As you can see, I have finally come back for an update. It's been quite some time, hasn't it? I think last time I said I'd be posting more often. That turned out to be a whopper of a lie, didn't it? All I can say this time is that I'll be back whenever I can. So let's get to today's post.
This one is going to be a rambling two-parter. First I'll tell you about the pictures. Then I have an amusing story about my little sister. So about the pictures.

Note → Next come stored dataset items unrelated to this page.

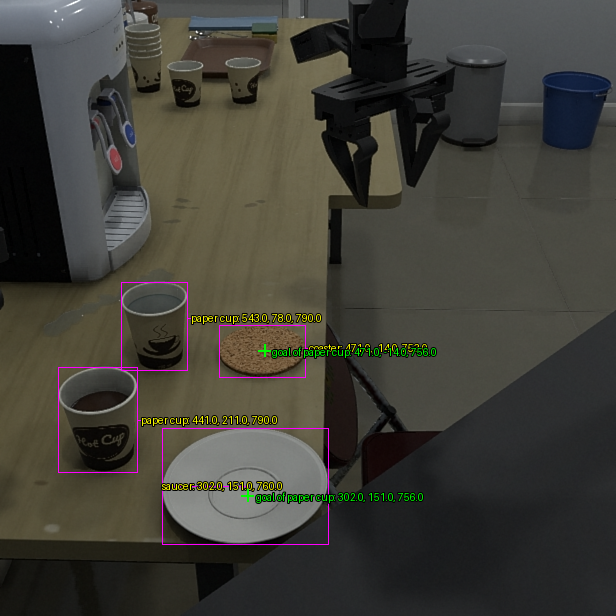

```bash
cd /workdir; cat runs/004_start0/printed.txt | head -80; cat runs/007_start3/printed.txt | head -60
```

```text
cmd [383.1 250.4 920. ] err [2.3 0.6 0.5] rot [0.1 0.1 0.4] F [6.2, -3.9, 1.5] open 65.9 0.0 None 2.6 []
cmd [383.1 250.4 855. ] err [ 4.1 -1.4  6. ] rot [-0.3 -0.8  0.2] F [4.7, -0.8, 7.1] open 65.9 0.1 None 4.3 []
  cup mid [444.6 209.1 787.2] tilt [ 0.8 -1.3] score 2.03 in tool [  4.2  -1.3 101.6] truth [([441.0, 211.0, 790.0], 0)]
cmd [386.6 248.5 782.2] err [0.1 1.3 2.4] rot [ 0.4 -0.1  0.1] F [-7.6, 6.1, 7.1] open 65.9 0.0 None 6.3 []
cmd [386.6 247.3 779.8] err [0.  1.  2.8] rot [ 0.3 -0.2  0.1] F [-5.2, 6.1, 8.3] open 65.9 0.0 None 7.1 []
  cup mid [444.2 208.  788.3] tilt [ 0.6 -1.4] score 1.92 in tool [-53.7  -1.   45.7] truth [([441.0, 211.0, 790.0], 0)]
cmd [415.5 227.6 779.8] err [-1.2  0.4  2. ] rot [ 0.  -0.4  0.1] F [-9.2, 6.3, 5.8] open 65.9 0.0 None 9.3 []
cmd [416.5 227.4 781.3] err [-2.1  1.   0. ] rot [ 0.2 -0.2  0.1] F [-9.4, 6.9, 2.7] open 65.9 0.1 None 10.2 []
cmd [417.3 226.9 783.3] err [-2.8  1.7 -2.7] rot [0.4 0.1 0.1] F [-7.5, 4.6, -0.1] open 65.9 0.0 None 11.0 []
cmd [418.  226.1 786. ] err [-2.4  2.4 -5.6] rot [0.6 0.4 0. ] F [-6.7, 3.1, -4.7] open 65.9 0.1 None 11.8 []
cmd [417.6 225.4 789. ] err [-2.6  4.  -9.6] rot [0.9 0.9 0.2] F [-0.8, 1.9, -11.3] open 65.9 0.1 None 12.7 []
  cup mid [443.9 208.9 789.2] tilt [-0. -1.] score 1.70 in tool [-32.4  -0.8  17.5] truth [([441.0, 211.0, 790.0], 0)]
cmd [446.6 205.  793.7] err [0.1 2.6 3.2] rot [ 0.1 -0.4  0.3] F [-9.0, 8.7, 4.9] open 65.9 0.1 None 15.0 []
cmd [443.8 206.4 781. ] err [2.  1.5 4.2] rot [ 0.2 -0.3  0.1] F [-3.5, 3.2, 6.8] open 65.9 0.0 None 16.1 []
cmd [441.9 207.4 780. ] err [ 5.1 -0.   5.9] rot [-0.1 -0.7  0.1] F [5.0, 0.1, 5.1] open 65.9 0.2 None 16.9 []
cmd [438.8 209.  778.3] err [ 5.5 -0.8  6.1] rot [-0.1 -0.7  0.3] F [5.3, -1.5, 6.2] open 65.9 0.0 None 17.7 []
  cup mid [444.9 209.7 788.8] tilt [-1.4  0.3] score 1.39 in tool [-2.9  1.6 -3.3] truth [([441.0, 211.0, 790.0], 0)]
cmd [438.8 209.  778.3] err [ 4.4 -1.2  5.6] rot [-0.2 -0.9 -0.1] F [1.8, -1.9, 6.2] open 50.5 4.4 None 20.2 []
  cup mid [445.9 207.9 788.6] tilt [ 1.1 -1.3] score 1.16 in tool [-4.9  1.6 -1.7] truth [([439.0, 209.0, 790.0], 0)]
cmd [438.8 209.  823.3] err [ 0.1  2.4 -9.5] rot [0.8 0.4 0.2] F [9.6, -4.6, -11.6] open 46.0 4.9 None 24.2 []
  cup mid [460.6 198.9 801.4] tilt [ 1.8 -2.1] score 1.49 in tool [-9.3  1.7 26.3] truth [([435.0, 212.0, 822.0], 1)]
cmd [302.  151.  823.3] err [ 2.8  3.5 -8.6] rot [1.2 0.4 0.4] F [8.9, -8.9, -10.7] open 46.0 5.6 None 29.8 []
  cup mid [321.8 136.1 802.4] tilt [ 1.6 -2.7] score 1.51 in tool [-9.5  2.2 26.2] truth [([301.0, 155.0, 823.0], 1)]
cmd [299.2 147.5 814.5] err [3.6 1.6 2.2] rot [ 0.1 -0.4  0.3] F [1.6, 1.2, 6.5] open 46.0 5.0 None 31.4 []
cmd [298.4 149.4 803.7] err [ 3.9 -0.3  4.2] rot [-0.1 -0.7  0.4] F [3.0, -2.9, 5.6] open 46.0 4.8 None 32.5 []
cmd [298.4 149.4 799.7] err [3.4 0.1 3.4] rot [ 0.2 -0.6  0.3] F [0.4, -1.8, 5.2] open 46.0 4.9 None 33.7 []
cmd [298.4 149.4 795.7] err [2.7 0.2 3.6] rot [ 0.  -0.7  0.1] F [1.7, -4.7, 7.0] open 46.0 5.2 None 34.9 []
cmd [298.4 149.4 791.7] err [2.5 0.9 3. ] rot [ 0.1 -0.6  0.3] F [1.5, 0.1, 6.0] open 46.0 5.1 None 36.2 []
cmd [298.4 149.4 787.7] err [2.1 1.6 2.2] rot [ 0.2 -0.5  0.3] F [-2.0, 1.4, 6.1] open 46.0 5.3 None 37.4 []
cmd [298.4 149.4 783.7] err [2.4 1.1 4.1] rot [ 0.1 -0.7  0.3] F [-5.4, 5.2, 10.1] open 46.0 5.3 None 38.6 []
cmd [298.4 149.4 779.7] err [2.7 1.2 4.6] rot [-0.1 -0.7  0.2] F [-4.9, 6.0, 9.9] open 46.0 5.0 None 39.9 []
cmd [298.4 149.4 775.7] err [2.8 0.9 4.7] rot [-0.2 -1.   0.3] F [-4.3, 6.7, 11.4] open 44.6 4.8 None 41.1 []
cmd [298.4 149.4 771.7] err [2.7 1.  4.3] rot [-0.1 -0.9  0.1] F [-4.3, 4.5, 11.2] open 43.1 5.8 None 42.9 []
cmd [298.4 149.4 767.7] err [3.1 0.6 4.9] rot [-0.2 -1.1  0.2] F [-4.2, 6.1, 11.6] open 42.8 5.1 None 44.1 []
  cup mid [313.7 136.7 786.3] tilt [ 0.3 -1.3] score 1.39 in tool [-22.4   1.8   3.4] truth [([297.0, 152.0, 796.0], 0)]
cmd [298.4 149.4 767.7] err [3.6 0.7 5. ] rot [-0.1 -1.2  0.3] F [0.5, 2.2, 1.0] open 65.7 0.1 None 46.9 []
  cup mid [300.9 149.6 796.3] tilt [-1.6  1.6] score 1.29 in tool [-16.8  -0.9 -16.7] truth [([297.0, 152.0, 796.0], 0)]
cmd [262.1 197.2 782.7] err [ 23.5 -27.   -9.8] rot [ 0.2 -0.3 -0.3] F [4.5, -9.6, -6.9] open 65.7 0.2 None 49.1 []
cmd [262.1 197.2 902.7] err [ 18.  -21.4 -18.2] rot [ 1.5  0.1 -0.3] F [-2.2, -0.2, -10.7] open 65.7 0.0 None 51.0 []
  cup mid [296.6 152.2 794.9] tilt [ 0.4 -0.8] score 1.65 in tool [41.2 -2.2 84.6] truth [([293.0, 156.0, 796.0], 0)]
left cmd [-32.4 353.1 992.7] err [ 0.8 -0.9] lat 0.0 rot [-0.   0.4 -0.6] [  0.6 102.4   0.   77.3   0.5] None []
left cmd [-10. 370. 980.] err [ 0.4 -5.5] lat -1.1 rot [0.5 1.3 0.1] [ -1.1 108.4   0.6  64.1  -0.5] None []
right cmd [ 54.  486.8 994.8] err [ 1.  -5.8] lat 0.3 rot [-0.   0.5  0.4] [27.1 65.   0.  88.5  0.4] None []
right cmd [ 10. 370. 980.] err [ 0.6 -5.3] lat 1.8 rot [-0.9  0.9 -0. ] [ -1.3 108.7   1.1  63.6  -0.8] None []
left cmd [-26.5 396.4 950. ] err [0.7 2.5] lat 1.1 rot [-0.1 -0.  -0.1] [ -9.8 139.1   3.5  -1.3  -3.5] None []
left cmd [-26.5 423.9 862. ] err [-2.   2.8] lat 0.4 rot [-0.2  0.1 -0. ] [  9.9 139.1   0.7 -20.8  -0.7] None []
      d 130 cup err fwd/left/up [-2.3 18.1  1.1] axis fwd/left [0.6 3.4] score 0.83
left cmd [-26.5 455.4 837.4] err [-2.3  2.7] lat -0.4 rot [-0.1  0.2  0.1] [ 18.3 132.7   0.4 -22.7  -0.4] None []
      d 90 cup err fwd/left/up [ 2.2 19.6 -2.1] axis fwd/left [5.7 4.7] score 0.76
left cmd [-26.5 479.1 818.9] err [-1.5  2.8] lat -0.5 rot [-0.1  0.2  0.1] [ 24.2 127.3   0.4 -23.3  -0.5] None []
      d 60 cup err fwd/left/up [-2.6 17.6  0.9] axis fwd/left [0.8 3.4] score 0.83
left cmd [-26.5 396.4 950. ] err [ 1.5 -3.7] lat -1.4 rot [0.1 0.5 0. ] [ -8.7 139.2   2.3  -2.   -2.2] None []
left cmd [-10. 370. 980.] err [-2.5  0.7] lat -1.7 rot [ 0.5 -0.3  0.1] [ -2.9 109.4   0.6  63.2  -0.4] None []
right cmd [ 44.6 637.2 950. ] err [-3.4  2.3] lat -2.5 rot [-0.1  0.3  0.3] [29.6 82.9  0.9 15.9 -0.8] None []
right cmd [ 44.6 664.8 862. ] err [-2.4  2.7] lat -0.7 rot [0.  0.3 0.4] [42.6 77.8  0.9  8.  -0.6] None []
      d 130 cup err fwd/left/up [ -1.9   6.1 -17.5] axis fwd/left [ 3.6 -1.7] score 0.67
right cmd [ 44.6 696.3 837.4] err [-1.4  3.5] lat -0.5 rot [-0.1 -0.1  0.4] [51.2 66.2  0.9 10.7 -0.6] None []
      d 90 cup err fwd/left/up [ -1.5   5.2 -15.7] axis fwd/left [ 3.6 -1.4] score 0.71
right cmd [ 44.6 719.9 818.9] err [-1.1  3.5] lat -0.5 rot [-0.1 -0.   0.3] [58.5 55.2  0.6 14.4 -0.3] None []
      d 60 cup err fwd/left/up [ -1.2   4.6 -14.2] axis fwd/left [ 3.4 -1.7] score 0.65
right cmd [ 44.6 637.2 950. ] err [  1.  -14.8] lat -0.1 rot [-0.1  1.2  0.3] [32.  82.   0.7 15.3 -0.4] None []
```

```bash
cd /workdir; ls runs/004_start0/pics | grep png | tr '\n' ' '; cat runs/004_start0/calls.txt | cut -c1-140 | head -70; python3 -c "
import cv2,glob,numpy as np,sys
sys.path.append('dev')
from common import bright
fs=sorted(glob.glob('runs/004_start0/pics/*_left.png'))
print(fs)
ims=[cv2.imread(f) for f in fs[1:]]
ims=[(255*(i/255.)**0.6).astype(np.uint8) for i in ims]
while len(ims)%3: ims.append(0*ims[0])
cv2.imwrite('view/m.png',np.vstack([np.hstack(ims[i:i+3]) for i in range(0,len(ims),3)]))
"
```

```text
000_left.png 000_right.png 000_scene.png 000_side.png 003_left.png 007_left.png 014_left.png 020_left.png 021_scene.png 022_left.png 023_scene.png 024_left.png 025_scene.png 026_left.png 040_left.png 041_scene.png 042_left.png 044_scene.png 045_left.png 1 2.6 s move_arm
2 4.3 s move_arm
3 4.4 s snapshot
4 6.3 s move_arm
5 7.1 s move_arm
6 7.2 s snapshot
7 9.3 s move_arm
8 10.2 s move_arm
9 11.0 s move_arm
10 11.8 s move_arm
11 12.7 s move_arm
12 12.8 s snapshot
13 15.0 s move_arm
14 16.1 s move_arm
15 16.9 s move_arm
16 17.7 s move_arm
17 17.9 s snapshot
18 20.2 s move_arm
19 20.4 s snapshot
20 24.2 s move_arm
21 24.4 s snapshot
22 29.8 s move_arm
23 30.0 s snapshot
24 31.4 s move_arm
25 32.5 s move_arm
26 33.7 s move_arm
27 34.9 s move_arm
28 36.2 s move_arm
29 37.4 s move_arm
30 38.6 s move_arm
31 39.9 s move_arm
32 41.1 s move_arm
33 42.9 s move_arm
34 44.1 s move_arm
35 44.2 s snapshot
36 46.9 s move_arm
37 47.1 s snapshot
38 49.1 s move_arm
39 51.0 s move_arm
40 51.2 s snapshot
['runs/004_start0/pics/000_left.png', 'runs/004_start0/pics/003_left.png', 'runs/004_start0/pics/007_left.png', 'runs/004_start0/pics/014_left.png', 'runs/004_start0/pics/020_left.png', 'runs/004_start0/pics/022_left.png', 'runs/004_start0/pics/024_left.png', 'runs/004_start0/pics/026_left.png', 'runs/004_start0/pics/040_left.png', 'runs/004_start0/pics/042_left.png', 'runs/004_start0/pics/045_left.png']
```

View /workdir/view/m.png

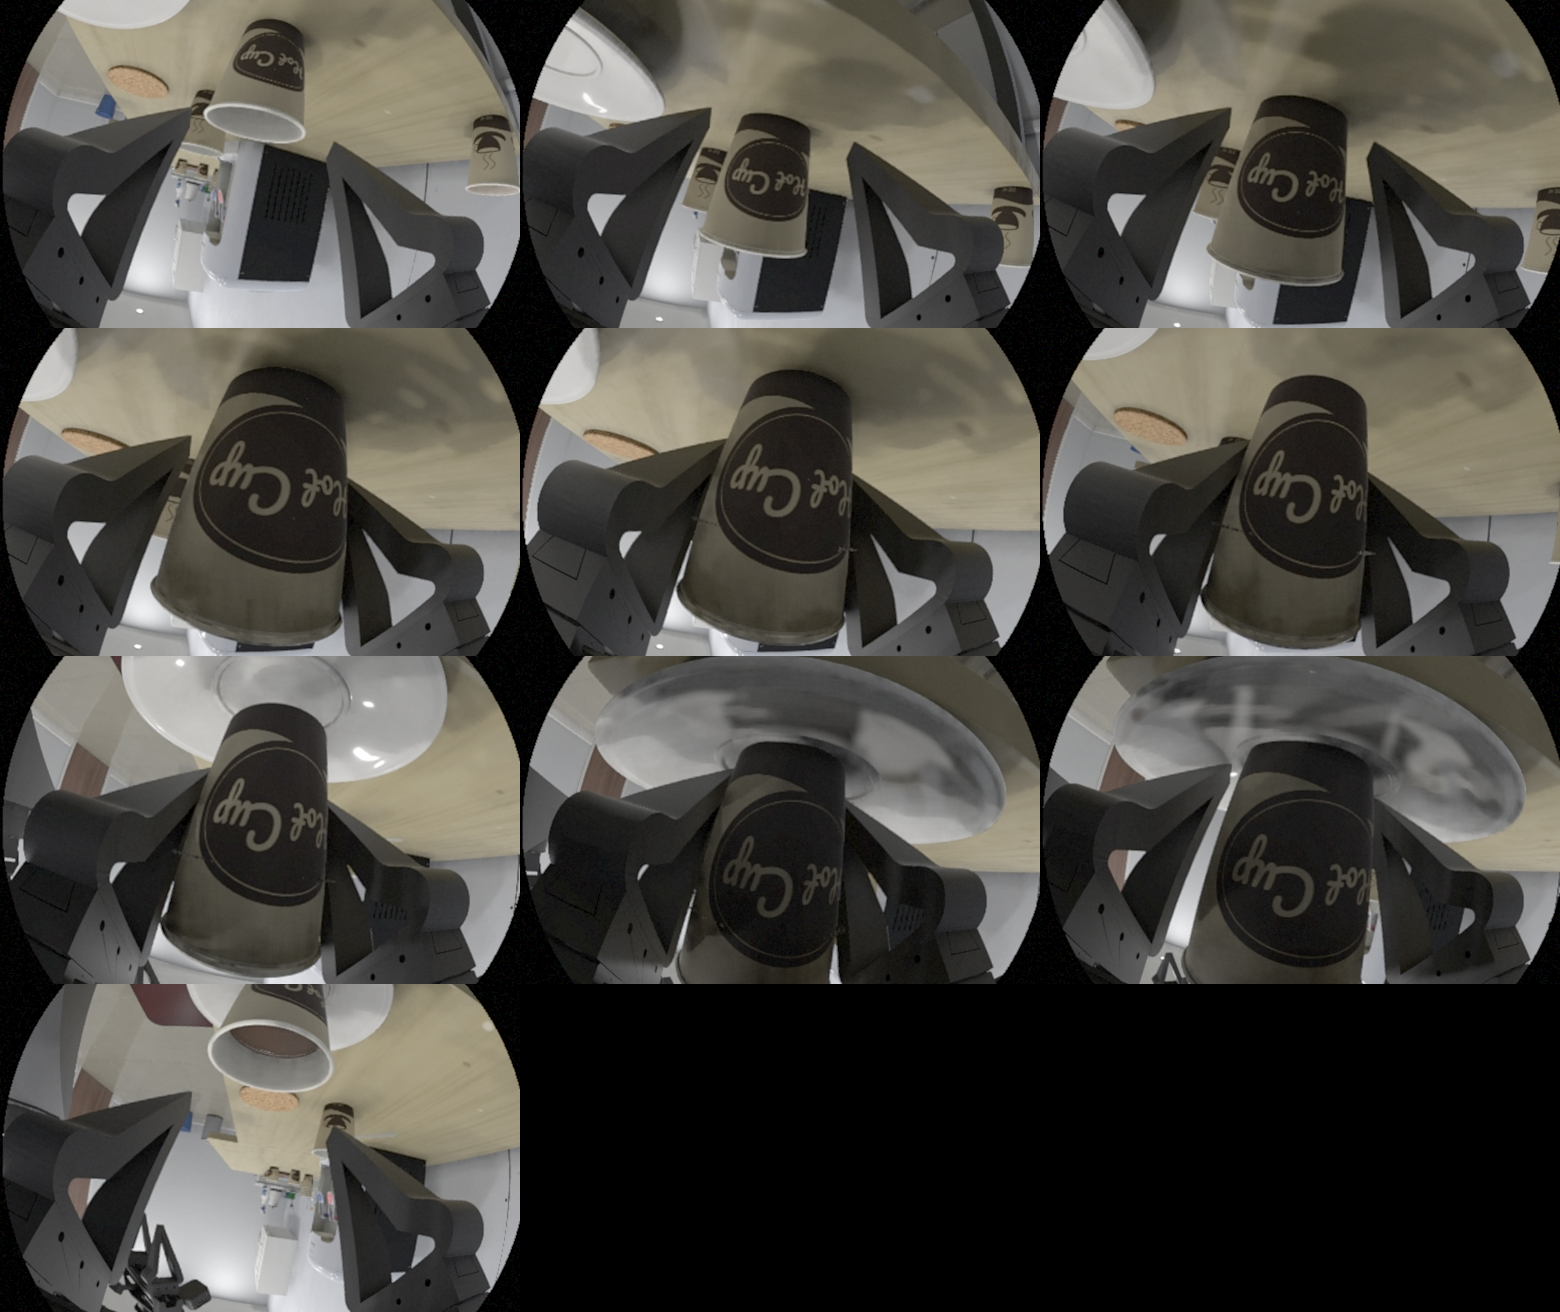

I took Delilah back out to the nearest nature park recently. She really loves to go, but she still has a hard time getting there. She's about 8 months old now and you are finally seeing the way she looks mostly grown up. She looks like a skinny German Shepherd. She's the same size as any normal German Shepherd but she is skinny looking compared to a full-bred dog of that kind.
That was a short update, so let's get to the story about my sister. She has a full-blooded German Shepherd and it's a huge one. My sister goes on Facebook, and everywhere else, constantly bragging about how big her dog, much bigger than all other dogs. She's one of those kind of people that has to have the biggest and best of everything, especially compared to yours.
So I decided to tweak her nose a bit about it. She, like you, has also only seen my dog in a few pictures. So I went on Facebook and began bragging about how it is actually my dog that is the biggest.
I didn't tell her this information specifically, but it got the desired results. Her whole family got angry at me for daring to say that my dog was the biggest. Maybe a little childish? Maybe I'm being childish as well, but I'm also having fun. And since I got the desired reaction I decided to add a little more to my puppy's story.
I went back on Facebook and posted that I got one of those doggy DNA tests to find out why my dog is just so huge, much bigger than all other German Shepherds. I said the results came back that the reason is that my dog is part German Shepherd and part Dire Wolf. Of course, Dire Wolves are long ago extinct.
My sister immediately got on my posts feed to inform me of that pesky extinction problem. She usually ignores me. She informed me that her oldest son told her about that knowledgable super-fact. Then she proceeded to comment on this same post about a dozen times with all of her knowledge on the subject and how superior she was for informing me of my lowly error.
That is the most she has spoken to me in the past year. She had no idea I did it all just to get her going and I was laughing at her the whole time. It's still pretty funny. I'm not sure if she has caught on to the joke yet. I do think she did finally begin to feel foolish towards her last comment or two. Next, I'll Photoshop a picture of me standing in front of my giant dog.
Just to finish today's post off, I want to say my sister and I get along just fine. I just thought it would be amusing to exploit this little vanity(insecurity) she has. And I had to tell a few people some of the kinds of things I do to make a person angry with me. And with that, hopefull sooner this time, I'll talk to you later.